El gobernador dio por concluida la charla y se retiró. A medida que se iba alejando el cardenal, se miraron con cara de circunstancias. Una vez que el gobernador no se divisaba al final del pasillo, la inspectora se dirigió a sus acompañantes.

—Tengo a mis hombres vigilando las dependencias del Vaticano. El comandante de la Guardia Suiza y yo hemos puesto en marcha un plan de vigilancia conjunta. A menos que un cardenal se deje ver demasiado, Asmodeo no debería tener oportunidad alguna de acabar con ninguno de ellos. A cada uno de los cardenales que puedan salir a la ciudad, le seguirá como si fuese su sombra un agente del Servicio de Seguridad de incógnito. La vigilancia será total. Deberíamos pensar en la figura que nos falta, «el justo». Puesto que Mancini ha sido enterrado, debemos descartar la «tierra» como elemento para el asesinato del siguiente cardenal. Eso nos deja sólo el «agua». Algunos de mis hombres están a la expectativa de lugares como la Fontana di Trevi y otras fuentes por si se le ocurriese a Asmodeo llevar a cabo su acción en alguno de esos lugares. Mientras los cardenales ronden las dependencias del Vaticano, tendremos un control total sobre ellos.

—Bien, volvemos a su despacho entonces —dijo el doctor Boszik.

—No —negó la inspectora—, les propongo que pensemos por separado. Como se suele decir, liémonos la manta a la cabeza y busquemos una solución para todo este embrollo. Que cada uno vuelva a su residencia, necesitamos descansar. Si algo extraño sucediera, mis hombres me avisarían. Sólo nos falta un día para que los cardenales se encierren en la Casa de Santa Marta. Tenemos que aguantar. Mañana por la noche le será prácticamente imposible a Asmodeo culminar sus propósitos y nosotros le estaremos esperando.

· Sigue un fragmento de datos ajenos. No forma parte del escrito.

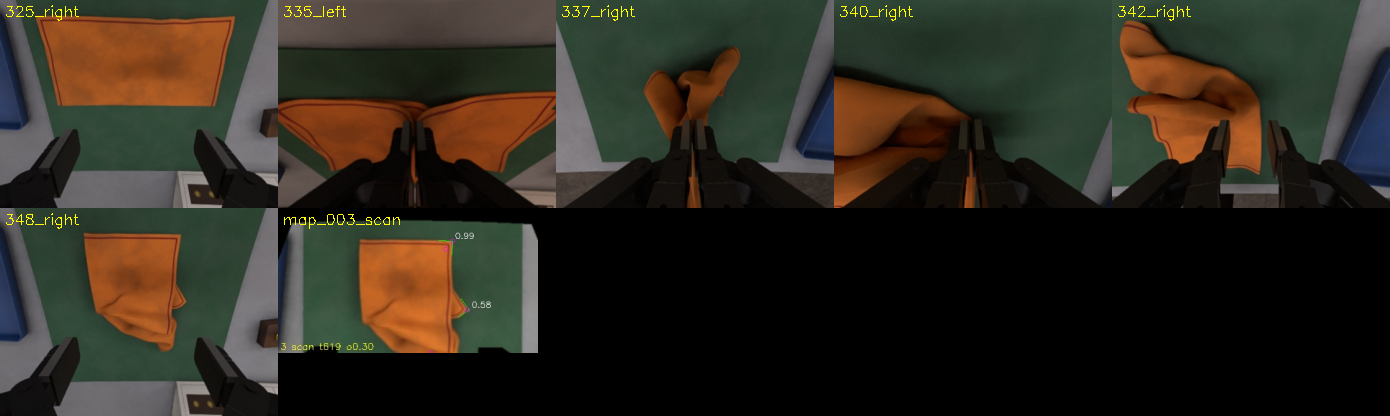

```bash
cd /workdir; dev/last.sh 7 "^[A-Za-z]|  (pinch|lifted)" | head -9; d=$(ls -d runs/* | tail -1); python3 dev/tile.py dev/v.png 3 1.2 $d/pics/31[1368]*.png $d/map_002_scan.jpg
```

—Me parece bien —asintió el húngaro.

Caminaron por el pasillo dejando atrás el despacho de la Secretaría de Estado vaticana.

—¿Patrick? —se dirigió Valeria al sacerdote.

—Si, está bien. Puede que sea lo mejor.

—¿Se encuentra bien? —volvió a preguntarle la inspectora.

—Si. Es solo que este caso me está absorbiendo el cerebro por completo.

—No se deje afectar por las palabras del gobernador Zokora. Usted hace lo que puede, igual que todos nosotros. La Santa Sede deberá agradecerle al final sus esfuerzos. Estoy totalmente segura de eso —animó al sacerdote.

—Créame, Valeria, mi trabajo siempre ha quedado bajo las sombras de lo irreconocible. Este caso no será una excepción. Solo Dios puede agradecérmelo con su misericordia.